По другую сторону Атлантики влияние обновленной западноевропейской либеральной геополитики ощущалось наиболее остро. В 1839 году французское правительство объявило о намерении отменить рабство, а шесть лет спустя сдержало обещание (с учетом переходного периода в колониях), тем самым еще туже затянув «удавку» на схемах работорговли. Пальмерстон отказывался признать независимое государство Техас, отколовшееся от Мексики, пока то в 1841 году не объявило о запрете рабства на своей территории. В мае того же года Пальмерстон заявил о желании подытожить долгую аболиционистскую кампанию договором между пятью европейскими великими державами. Американские рабовладельцы наблюдали за этими событиями с нарастающим беспокойством. В августе 1843 года госсекретарь США Абель П. Апшур предсказал, что «Англия собирается отменить рабство на всей территории американского континента и на островах».[595] Южные стратеги все более укреплялись во мнении, что для выживания рабовладению необходимо распространяться, а для расширения рабовладельческого лобби ни в коем случае нельзя прятаться за принцип прав «штатов» и следует использовать механизмы внешней политики США, покончив с почти двадцатилетним периодом относительного стратегического сдерживания. В 1844 году демократ из Теннесси Джеймс Полк должным образом стал президентом, призывая к дальнейшему территориальному расширению; это означало повышенное внимание к отношениям с соседними государствами и с великими державами, а также к событиям в Европе в целом.[596]
В самой Европе стали формироваться новые транснациональные идеологические и геополитические разделы и союзы. Дамасский «бунт» и последовавшие за ним гонения на евреев в Западной и Центральной Европе ускорили возникновение международного еврейского сообщества после 1840 года. «У нас нет собственной страны, – заявил рабби Ицхак Лизера на съезде евреев в Филадельфии в августе 1840 года. – У нас больше нет правительства, под защитой которого мы могли бы жить в безопасности»; но все же «мы славим израильтян как братьев, независимо от того, где их дом – в тропиках или на полюсах земного шара».[597] Материально и морально поддерживаемые богатыми диаспорами во Франции и Британии активисты принялись выступать против правительств и организаций, проводивших откровенно антисемитскую политику. Так, Моисей Монтефиоре и француз Адольф Кремье отправились в Дамаск, чтобы потребовать освобождения обвиняемых, а Ротшильды встали на защиту русских евреев, которым грозила высылка за черту оседлости. Еврейский «интернационал» враждовал с рядом государств, в особенности с Российской империей, но главным врагом еврейства считался транснациональный римский католицизм. Разумеется, такое поведение евреев не могло не стимулировать то самое явление, с которым евреи пытались бороться. «Еврейский национализм вовсе не мертв, – утверждала французская католическая газета «Юнивер» в 1840 году. – Налицо религиозные узы между талмудистами Эльзаса, Кельна или востока и господами Ротшильдами и Кремье». В статье далее говорилось о «чувстве единства, которое объединяет евреев, побуждает действовать слаженно во всех уголках мира, и посредством своих денег они могут, когда им удобно, управлять почти всей прессой в Европе».[598] Таков был парадокс еврейского интернационализма: он увеличил «цену» дискриминации, но также повсеместно сделал евреев более уязвимыми.
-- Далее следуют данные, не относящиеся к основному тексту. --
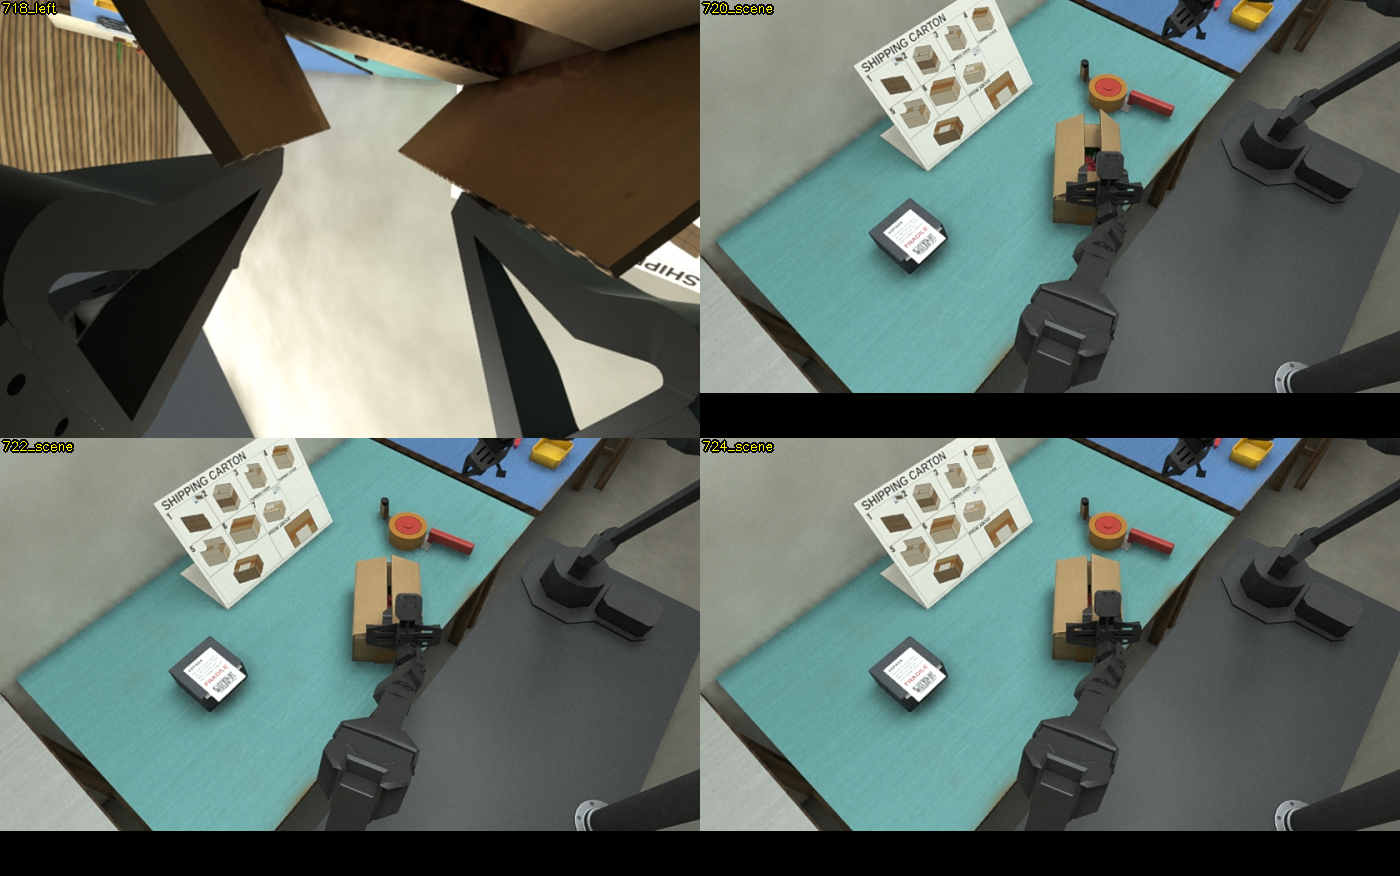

Еврейский интернационализм опирался на универсалистские принципы, не был сугубо национальным. Большинство евреев верило, что их собственная свобода возможна исключительно в широких рамках европейской социальной и политической эмансипации; они отказывались признавать, что этот процесс также высвобождает антисемитские настроения и национальные права евреев, вероятно, его придется обеспечивать за счет прав других народов. Перед тем как отправиться в Дамаск в 1840 году, Монтефиоре заявил, что отстаивает «мнение всего человечества», которое якобы «возмущено преследованием наших угнетаемых и страдающих братьев». Монтефиоре объяснял, что его поездка – не просто выражение сугубо еврейской солидарности, что она призвана «побудить правительства на востоке к приверженности более просвещенным принципам управления… в частности, заставить эти правительства отвергнуть применение пыток и установить главенство закона над сумасбродством и произволом».